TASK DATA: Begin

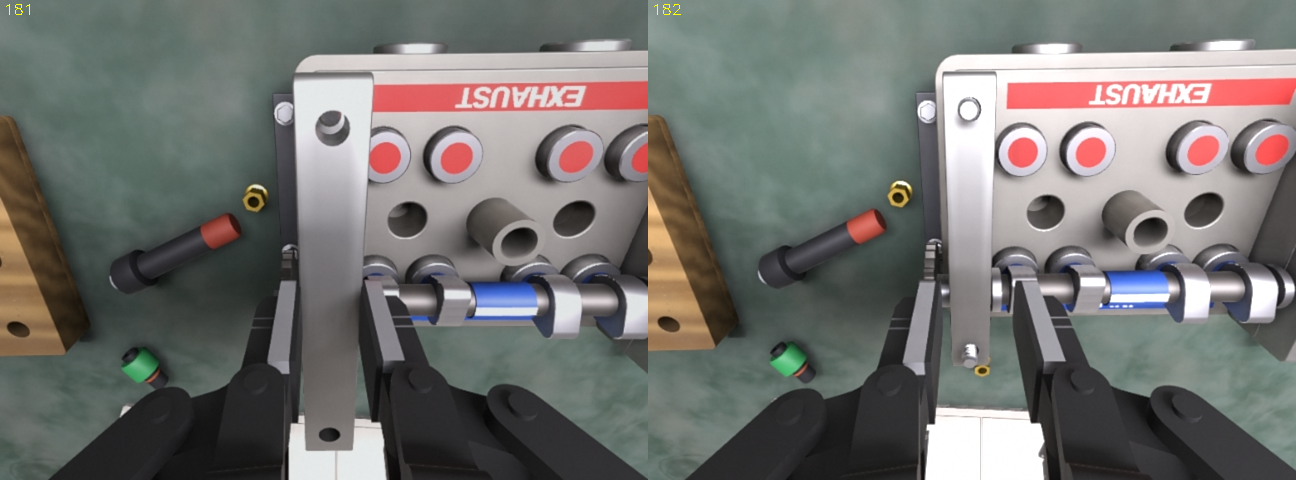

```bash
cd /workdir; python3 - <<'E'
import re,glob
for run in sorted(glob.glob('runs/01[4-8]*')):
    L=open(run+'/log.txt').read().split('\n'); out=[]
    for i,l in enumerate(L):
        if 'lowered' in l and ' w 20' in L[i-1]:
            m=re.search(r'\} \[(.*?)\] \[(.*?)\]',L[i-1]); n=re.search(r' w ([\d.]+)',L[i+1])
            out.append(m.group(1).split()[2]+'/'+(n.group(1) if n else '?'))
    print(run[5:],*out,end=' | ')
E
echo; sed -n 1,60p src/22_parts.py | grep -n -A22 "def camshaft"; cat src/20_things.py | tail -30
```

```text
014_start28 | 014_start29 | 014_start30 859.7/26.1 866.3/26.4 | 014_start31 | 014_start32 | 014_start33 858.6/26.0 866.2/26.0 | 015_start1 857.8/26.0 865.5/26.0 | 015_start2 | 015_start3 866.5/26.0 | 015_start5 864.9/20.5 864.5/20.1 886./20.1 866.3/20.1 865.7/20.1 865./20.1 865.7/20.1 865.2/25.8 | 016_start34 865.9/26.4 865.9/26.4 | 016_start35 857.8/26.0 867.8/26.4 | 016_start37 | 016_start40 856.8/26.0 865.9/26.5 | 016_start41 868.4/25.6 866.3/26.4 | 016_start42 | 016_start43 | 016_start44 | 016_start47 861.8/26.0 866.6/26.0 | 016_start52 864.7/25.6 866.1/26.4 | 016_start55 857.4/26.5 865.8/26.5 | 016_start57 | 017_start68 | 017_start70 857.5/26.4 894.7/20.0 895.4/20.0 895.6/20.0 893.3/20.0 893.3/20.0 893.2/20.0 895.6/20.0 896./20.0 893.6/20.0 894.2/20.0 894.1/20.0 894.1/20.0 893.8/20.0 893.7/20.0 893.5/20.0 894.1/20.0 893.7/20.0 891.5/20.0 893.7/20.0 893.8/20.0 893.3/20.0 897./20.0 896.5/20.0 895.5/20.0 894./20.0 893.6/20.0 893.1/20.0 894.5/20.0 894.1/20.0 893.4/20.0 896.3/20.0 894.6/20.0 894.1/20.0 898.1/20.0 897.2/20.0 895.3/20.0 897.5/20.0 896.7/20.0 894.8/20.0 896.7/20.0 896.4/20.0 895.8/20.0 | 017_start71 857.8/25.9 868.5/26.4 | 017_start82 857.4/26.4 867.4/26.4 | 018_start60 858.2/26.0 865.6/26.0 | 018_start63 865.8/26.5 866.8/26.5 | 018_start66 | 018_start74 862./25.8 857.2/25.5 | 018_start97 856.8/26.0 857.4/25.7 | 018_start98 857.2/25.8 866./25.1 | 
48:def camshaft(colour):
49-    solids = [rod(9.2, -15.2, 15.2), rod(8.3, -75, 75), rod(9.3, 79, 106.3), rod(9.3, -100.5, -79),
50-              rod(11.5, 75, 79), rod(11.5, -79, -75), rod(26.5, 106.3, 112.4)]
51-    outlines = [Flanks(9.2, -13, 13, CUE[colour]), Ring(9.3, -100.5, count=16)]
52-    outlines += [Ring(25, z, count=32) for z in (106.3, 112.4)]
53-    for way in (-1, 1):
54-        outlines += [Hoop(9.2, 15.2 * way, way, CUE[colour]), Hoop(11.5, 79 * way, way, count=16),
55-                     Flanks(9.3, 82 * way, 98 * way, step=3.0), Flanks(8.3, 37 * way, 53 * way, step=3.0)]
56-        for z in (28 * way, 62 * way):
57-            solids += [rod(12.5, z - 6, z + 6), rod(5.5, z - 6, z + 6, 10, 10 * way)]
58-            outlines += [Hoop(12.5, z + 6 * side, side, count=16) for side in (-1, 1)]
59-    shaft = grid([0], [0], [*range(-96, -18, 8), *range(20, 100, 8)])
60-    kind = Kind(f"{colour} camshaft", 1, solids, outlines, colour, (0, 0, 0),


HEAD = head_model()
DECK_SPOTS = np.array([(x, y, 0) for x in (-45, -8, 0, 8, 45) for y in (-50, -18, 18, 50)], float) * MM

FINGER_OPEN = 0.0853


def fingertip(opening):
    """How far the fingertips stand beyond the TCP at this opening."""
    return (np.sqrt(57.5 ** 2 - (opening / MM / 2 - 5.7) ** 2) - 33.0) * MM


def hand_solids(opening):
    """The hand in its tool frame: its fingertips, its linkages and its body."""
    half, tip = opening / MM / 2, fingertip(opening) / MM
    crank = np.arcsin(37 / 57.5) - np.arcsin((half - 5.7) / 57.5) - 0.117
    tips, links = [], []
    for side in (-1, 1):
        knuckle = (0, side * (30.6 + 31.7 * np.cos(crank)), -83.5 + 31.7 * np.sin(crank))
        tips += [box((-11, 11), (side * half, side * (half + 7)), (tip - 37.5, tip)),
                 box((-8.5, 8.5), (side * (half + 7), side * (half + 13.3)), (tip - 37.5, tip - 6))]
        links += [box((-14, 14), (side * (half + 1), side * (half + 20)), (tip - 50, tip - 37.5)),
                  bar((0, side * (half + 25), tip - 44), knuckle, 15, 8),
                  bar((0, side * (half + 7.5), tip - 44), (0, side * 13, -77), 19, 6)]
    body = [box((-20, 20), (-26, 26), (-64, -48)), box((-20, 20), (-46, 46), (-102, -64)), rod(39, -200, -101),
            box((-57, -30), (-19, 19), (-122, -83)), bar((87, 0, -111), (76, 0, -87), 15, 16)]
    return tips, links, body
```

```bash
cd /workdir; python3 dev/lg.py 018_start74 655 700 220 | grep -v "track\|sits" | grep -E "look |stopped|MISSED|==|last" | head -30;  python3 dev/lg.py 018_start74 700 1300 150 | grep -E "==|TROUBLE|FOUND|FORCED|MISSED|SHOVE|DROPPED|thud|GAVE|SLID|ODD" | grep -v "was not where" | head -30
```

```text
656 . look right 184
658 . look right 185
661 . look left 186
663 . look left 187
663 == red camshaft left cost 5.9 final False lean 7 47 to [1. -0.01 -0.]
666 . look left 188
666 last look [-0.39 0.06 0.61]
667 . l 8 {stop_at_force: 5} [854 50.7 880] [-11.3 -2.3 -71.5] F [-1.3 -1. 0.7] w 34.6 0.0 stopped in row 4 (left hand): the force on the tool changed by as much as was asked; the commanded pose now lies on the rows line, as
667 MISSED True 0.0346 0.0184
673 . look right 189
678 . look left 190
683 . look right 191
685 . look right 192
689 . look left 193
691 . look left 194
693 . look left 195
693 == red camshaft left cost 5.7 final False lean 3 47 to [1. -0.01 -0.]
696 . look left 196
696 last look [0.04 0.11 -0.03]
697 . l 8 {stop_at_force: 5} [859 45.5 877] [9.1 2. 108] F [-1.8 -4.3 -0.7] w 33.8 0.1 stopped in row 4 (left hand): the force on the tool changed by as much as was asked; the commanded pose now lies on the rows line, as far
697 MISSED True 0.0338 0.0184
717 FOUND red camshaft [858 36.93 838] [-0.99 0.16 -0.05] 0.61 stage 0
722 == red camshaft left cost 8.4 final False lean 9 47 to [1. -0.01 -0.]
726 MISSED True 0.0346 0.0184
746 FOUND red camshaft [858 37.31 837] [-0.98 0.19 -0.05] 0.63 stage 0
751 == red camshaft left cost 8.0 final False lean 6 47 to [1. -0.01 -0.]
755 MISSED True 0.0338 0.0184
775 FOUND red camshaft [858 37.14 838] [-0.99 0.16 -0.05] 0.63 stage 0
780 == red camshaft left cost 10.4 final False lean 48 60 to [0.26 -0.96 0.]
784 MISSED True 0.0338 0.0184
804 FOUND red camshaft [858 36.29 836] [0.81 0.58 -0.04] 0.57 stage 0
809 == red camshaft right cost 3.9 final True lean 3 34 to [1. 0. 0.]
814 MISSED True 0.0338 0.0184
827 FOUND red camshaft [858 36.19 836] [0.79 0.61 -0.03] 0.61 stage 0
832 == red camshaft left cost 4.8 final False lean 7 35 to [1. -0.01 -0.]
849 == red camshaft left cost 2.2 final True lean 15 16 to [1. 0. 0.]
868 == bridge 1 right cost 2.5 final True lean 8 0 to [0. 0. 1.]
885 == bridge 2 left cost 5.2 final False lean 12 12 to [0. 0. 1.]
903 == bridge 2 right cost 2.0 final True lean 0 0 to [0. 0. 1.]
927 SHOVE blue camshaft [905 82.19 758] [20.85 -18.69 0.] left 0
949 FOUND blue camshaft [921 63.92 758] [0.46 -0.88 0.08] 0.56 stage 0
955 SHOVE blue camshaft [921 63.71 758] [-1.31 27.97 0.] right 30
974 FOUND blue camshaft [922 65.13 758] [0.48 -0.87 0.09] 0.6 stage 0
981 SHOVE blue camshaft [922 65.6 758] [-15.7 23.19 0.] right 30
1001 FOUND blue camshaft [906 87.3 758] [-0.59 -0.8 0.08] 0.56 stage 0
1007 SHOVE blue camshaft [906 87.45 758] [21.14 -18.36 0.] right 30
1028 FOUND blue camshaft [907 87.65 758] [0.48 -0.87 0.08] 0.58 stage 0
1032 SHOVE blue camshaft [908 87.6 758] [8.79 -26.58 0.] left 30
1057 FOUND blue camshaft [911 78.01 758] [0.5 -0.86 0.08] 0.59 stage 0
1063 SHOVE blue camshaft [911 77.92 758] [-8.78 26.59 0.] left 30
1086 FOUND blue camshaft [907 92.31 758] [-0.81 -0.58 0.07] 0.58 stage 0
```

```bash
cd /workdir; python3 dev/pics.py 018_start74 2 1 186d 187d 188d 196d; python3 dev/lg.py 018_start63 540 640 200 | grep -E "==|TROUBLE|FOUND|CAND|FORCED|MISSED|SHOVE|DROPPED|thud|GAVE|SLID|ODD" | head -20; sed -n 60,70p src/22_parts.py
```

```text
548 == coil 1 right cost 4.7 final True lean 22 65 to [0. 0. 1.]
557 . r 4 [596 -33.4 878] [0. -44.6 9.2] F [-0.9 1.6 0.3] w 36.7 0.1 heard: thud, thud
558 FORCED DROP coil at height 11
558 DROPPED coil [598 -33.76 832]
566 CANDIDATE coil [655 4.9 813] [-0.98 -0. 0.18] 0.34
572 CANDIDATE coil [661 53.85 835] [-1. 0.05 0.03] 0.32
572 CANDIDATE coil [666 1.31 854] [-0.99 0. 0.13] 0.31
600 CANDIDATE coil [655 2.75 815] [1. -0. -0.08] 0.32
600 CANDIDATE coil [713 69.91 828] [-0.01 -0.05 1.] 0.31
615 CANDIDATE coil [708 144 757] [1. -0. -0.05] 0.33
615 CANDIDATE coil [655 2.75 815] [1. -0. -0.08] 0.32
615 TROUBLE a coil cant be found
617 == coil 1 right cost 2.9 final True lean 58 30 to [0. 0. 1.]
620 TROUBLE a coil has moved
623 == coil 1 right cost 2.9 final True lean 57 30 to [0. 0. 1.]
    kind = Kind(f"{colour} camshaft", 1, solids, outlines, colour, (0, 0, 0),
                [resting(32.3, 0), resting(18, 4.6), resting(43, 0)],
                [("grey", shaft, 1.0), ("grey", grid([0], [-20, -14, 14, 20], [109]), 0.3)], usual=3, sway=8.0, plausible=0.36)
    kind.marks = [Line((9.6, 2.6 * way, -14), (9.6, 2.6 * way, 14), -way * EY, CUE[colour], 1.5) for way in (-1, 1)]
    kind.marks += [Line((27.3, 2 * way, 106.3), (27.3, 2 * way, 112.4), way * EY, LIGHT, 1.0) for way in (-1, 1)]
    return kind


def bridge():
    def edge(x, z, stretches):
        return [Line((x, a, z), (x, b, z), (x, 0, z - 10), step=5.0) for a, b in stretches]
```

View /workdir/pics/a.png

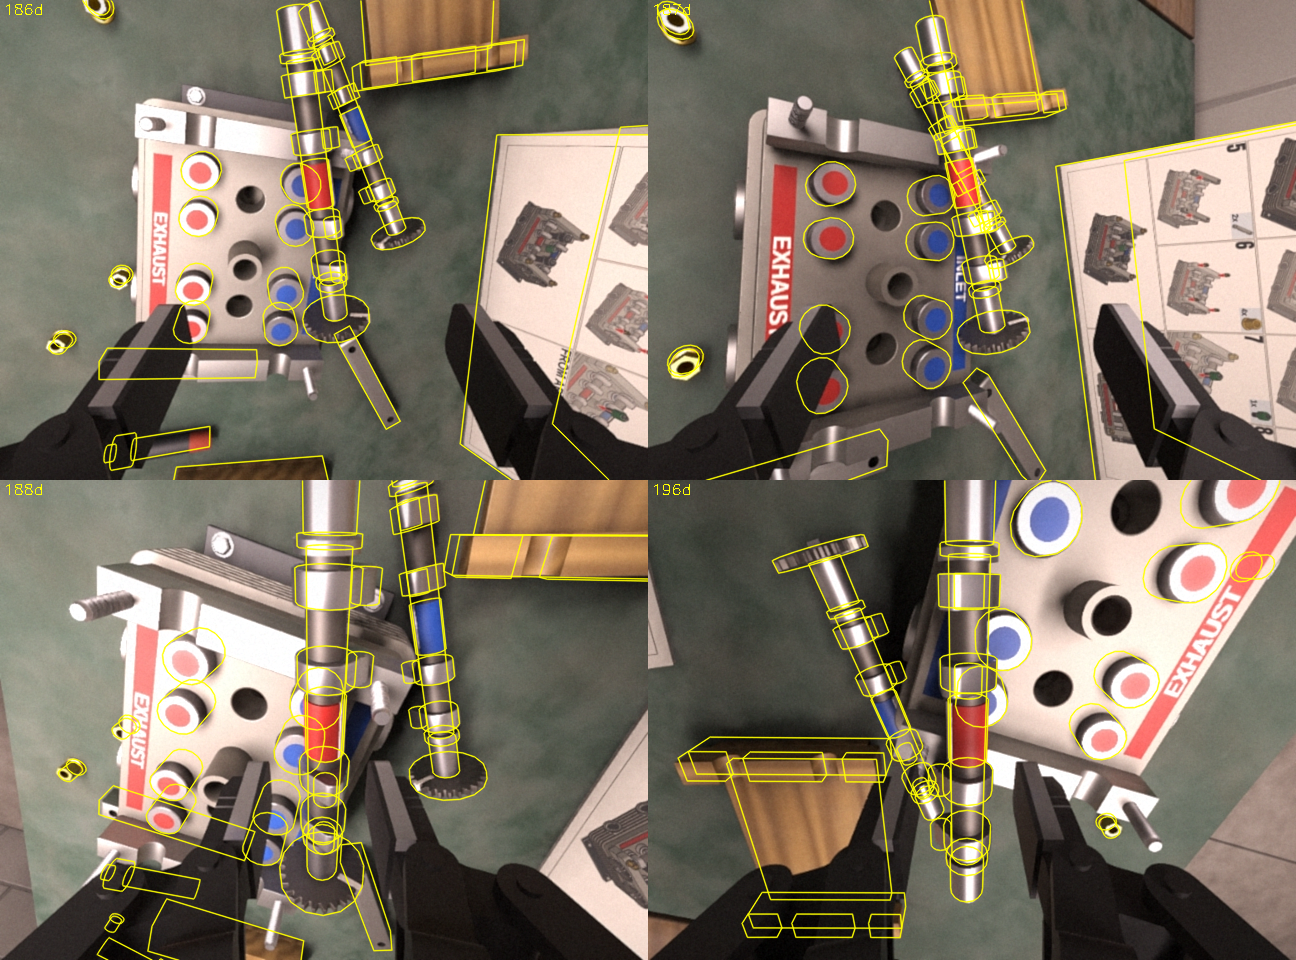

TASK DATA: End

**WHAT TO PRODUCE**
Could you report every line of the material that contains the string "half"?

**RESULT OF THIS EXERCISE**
    half, tip = opening / MM / 2, fingertip(opening) / MM
    crank = np.arcsin(37 / 57.5) - np.arcsin((half - 5.7) / 57.5) - 0.117
        tips += [box((-11, 11), (side * half, side * (half + 7)), (tip - 37.5, tip)),
                 box((-8.5, 8.5), (side * (half + 7), side * (half + 13.3)), (tip - 37.5, tip - 6))]
        links += [box((-14, 14), (side * (half + 1), side * (half + 20)), (tip - 50, tip - 37.5)),
                  bar((0, side * (half + 25), tip - 44), knuckle, 15, 8),
                  bar((0, side * (half + 7.5), tip - 44), (0, side * 13, -77), 19, 6)]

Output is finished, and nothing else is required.